We want consistency and we love predictability.
The world however does not care about our preferences, our need for linearity is rarely satisfied. What appears to be more common is the step function.
Financial markets work this way. If you had missed 2014, 2017 and 2020 in the Indian equity market, your return through the decade of 2010-2020 would have been miniscule. This trend works over longer horizons too. If you had missed the best 25 days in the US stock market since 1990, your return wouldn’t have beaten fixed income returns.
The expectation of linear progression and predictability is what hurts most investors in the market. You can go 3-4 years with very average returns, then comes along one good year that changes the numbers for the better. If you aren’t patient enough to hold out till that good year comes along, equity markets won’t do much for you.
Investing can sometimes feel like…
Consistency in the intensity and the quality of the effort we put into anything is important. The rewards however are rarely linear, they accrue over time but come in bunches. Systematic investments don’t necessarily result in systematic returns.
This can be the case across other aspects of life too
- Entrepreneurs slog it out for years of minimal payoff until they hit pay dirt. Suddenly their net worth is north of a million dollars, all it takes is one investor to see the potential in the business
- As an employee you turn up every day for work and give it your best shot, you consistently meet your numbers too. But until you get beyond a threshold career level, your personal P&L does not see too much of an improvement
- You’ve dated someone for 5 years and then tie the knot. You get to know more about the person over the next 3 months than you have over the past 5 years
Even your lifestyle changes are a step function, assuming you are disciplined enough to stay within your means. Once you cross beyond the next threshold, it is a different ballgame.
How people internally react to their affluent status is something I have always found fascinating. My observation as a wealth manager has been that the ranges of net worth form a step function that impacts your spending pattern and your satisfaction level. This is backed by my personal experience of having interacted with people across these categories and analyzing how they go about viewing life and taking decisions. Nothing very scientific about this, though this is observably true often.
Here is how I would broadly slot these ranges
2 Cr to 5 Cr
5 Cr to 10 Cr
10 Cr to 25 Cr
25 Cr to 50 Cr
50 Cr to 100 Cr
100 Cr to 500 Cr
500 Cr to 5000 Cr
5000 Cr and beyond
What do I mean by this?
When you move within the bounds of any specific range, not much about your lifestyle or your satisfaction level will change. For e.g. 2 Cr to 4 Cr is a 100% increase in net worth, but it will not give you any great incremental sense of accomplishment or satisfaction. Similarly, when one moves from 25 Cr to 40 Cr, the absolute jump in net worth is a whopping 15 Cr, but life does not feel very different.
However, when one makes the jump to the next category you can see a spike in the lifestyle decisions one takes. You can see people making higher discretionary spends when they move from 5 Cr to 6 Cr, you don’t see them changing their discretionary spends too much when they move from 2 Cr to 3 Cr.
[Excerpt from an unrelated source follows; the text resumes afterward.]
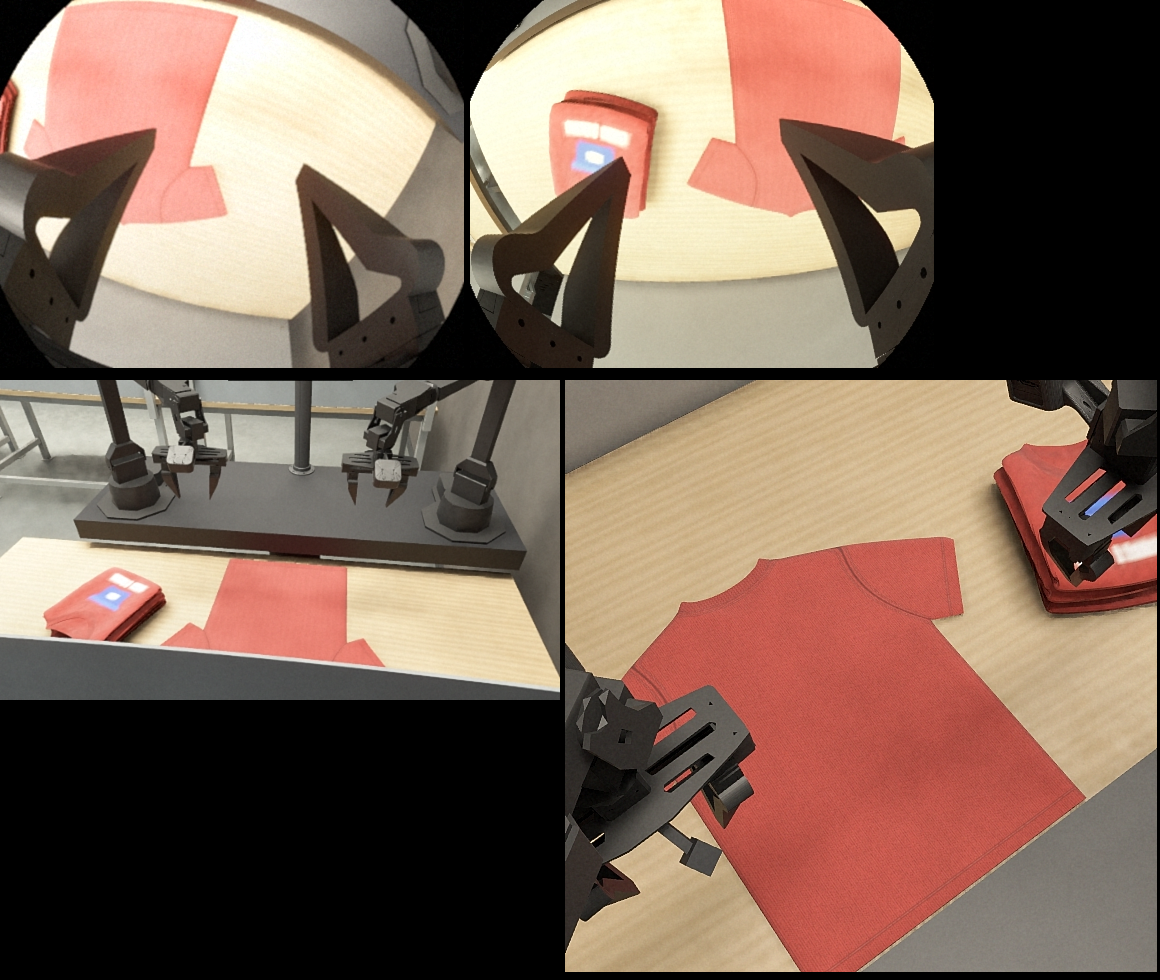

Once one gets past a net worth of 50 Cr, the complexity involved in managing one’s assets sees a spike. From this point on there are multiple properties, multiple businesses, and cross border aspects to be managed. Complexity follows an exponential curve beyond this point.
Beyond a net worth of 500 Cr the challenges are mostly on the personal front, not so much on the financial front. Imagine having a son who at 18 knows he makes more from the annual return on the portfolio he will eventually inherit than the does the average Indian CEO from salary. How do you motivate him to pursue excellence at anything when the incentives just aren’t enticing enough? This is where one starts to worry about the value system of the family breaking down. This is the segment that is most interested in estate planning mechanisms like family governance structure, trust formation and putting in qualification conditions for the next generation to fulfil if they are to enjoy their inheritance.
There is every possibility that a person who starts from the scratch and builds up to a net worth of 20 Cr will have a higher satisfaction level than someone who was born with 500 Cr and works up to 1000 Cr. Absolute level of net worth does matter to the world, but internal satisfaction levels depend on the delta that one is able to experience.
The trajectory and direction matter a lot. When do you think you will feel happier? When you start with zilch and end at 15 Cr, or when you start with 60 Cr and end at 50 Cr? In the second situation your house might be bigger and your car maybe swankier, but you will never wake up feeling good about yourself.
More the number of step functions you can experience in life and higher the frequency of these step functions, the higher your satisfaction level is likely to be. No wonder organizations have a long tail of designations and career levels. This is an artificial way of creating step jumps that employees can regularly experience and feel better about themselves. They game their employees into experiencing periodic progress while keeping them hooked to the necessity of a regular salary.
Investing can provide the much-needed step jump to your net worth over a decade or so when done right, assuming you have your career progression and lifestyle already optimized. That it is also a passive way of doing so is the icing on the cake.